İKTİDAR VE HAMASET KÜLTÜRÜ
NACİ YENGİN
www.tarihistan.org
Bazen içinizden geçenleri yazmakta tereddüt edersiniz.
Bazen yazamadıklarınız için hayıflanırsınız.
Bazen yazdıklarınızdan pişman olur ve zamanı geri getirmek istersiniz.
İşte böyle bir zaman diliminde yaşıyoruz. Yazmak isteyen, düşünen, konuşmak isteyenlerin önüne konan engellerin aşılmaz duvarlar olduğu bir dönem!
Zamanın sarkacına asılı duran demlenmiş düşünceler arayıp duruyorum çoktandır.
Durulmuş ve damıtılmış tümceler olsun diyorum. Bağrı açılmamış, düğmeleri çözülmemiş cümlelerin peşinde koşayım her zaman.

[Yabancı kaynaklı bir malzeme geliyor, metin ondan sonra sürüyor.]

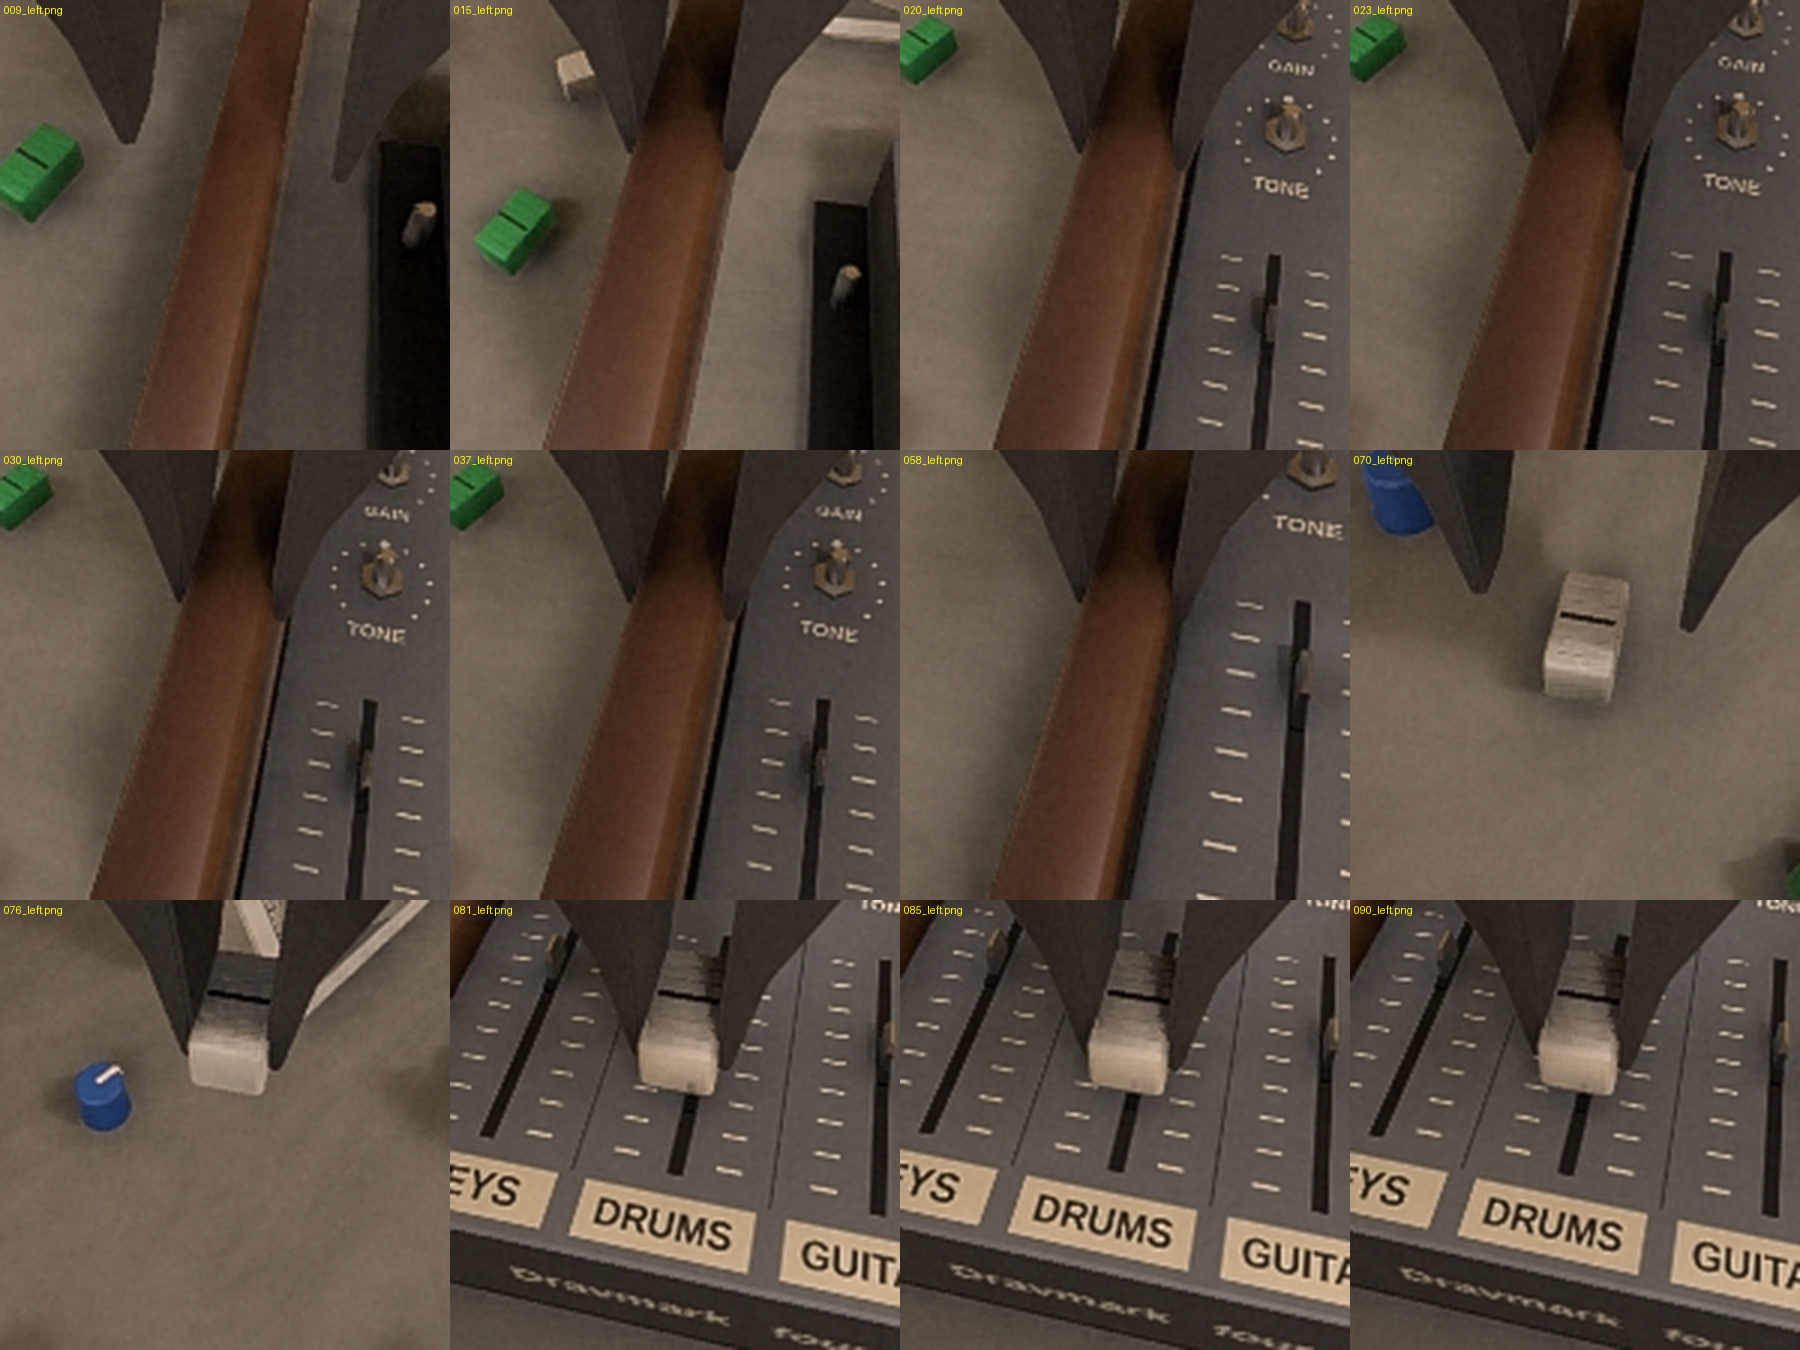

Oldum olası hazzetmem günübirlik konuşan ve yazanları. Genel geçer, magazinleşmiş satırlarla oyalarlar insanları. İncir çekirdeğini doldurmayan lakırdılar eder ve karşıya geçip gülerler. Ahkâm keserler ha bire! İşte o zaman söyleyecek o kadar cümle birikir ki, ağzımı açıp üzerlerine kelime kelime, cümle cümle yağmak; gök gürültüsü olup şimşek gibi çakmak gelir içimden! Ancak la havle çeker tepkinin en hafifi olan kalbinizden silip atarsınız o yazıları ve yazıların sahiplerini.
Sahibi olduğumuz yüksek medeniyet, üzerinde yaşadığımız coğrafya, sahiplene geldiğimiz engin tarih, söz konusu kişi kurum ve düşünce mağdurları ile doludur. Bize göre bu tür günübirlik, genel geçer popüler kültürü ön plana çıkarma ve insanların dikkatlerini dağıtarak asıl yapılmak - millete fark ettirilmeden yapılmak- istenen her ne varsa bunları kolaylıkla gerçekleştirebilme adına da kullanılabilmektedir magazin kültürü.
Ülkemizin içinde bulunduğu sosyal, siyasi, kültürel ve hatta ekonomik durumu sözünü ettiğimiz popüler kültürü dayatan çevrelerin özellikle yukarıdan, tepeden inmeci, ben bilirimci bir anlayışla pompalaya geldikleri farklılaştıran, sorgulama mantığını dışlayan bir kültürün yerleşmesini isteyen çevre, kurum ve anlayışların politikası olarak görülmelidir popüler kültür.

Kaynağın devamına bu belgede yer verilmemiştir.